Helis Oil & Gas, a New Orleans-based energy company with a record of more than 80 years of safe and efficient operations around the United States, has obtained leases and options to lease to explore for oil and gas on privately owned land in a remote and rural area of St. Tammany Parish. Helis has safely and successfully executed approximately 60 similar fracturing projects around the US, and currently operates approximately 100 other wells in Louisiana. Our environmental, health and safety record is a point of pride.
The location, approximately 2.5 miles from the nearest homeowners or commercial development, lies in a heavily wooded area of commercial timbering off private Log Cabin Road and state highway 1088. Most of this land is currently under a 99 year timber lease, and is not available for commercial and residential developers. Lakeshore High School is approximately 1.25 miles from the well site, well beyond sight or sounds of the project.
Permits for this project will be granted by a variety of different federal and state agencies including the Louisiana Department of Natural Resources, Louisiana Department of Environmental Quality and the U.S. Army Corps of Engineers, and will be regulated by those agencies and by the U.S. Environmental Protection Agency.
More than 15 other exploratory wells have been drilled within a 15 mile radius of this proposed well site over the past several decades, and oil and gas fracturing (fracking) operations below the same aquifer, just across the parish line in Tangipahoa Parish, have been executed without incident and to the economic benefit of that parish and the state of Louisiana.
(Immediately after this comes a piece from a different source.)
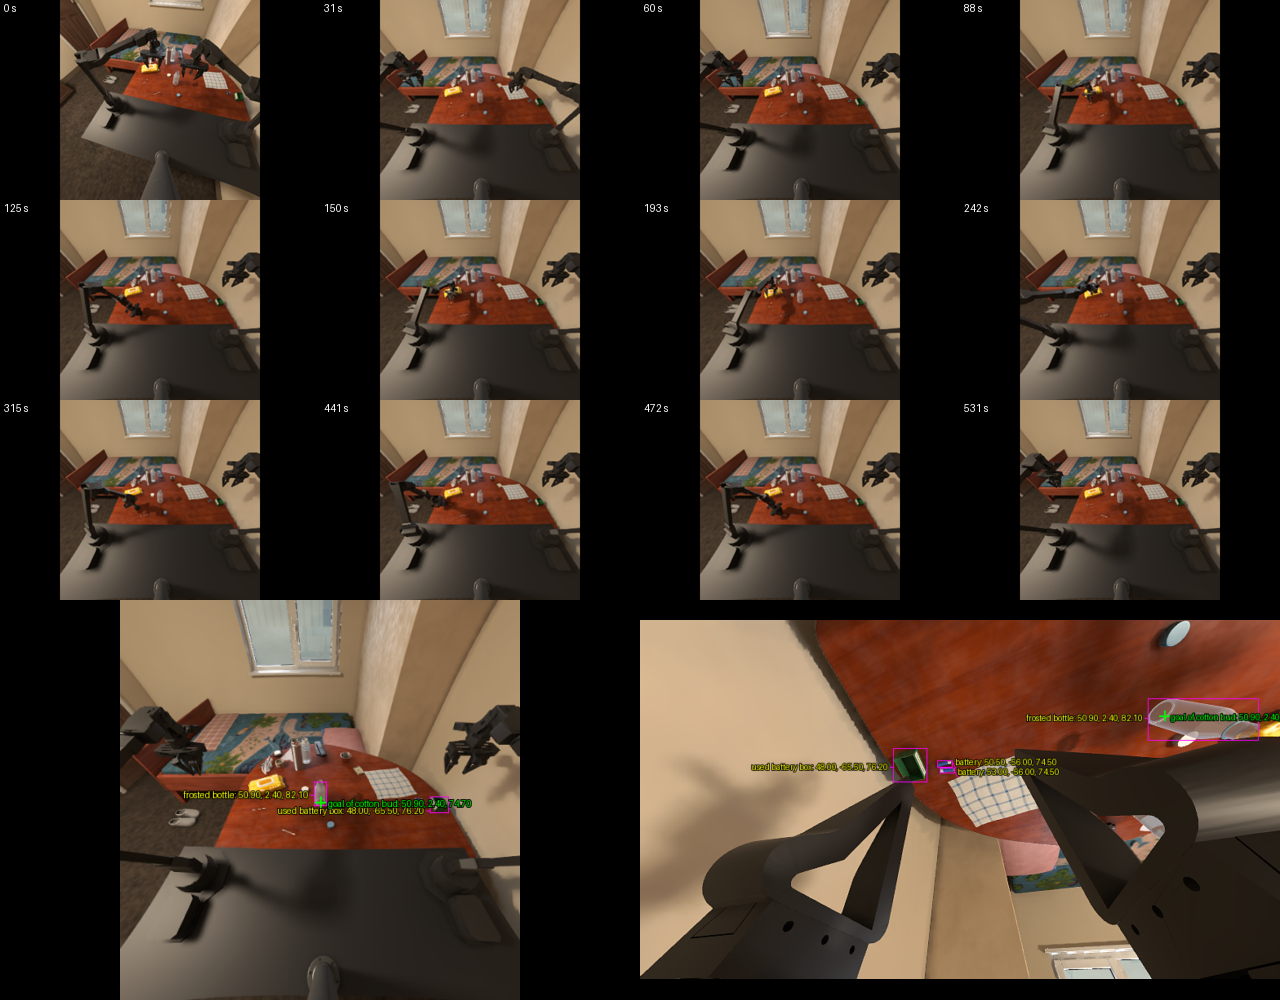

Additional fracking projects in Louisiana have occurred safely in close proximity to city limits such as Shreveport, and through and under aquifers without incident. Additionally, two pipelines already cross this same piece of property.
This type of project is not new to Helis, to the industry or to Louisiana. There are literally thousands of these projects throughout the state, and, according to the Louisiana Commissioner of Conservation and local officials, there are no air, water quality or health problems reported from any of them.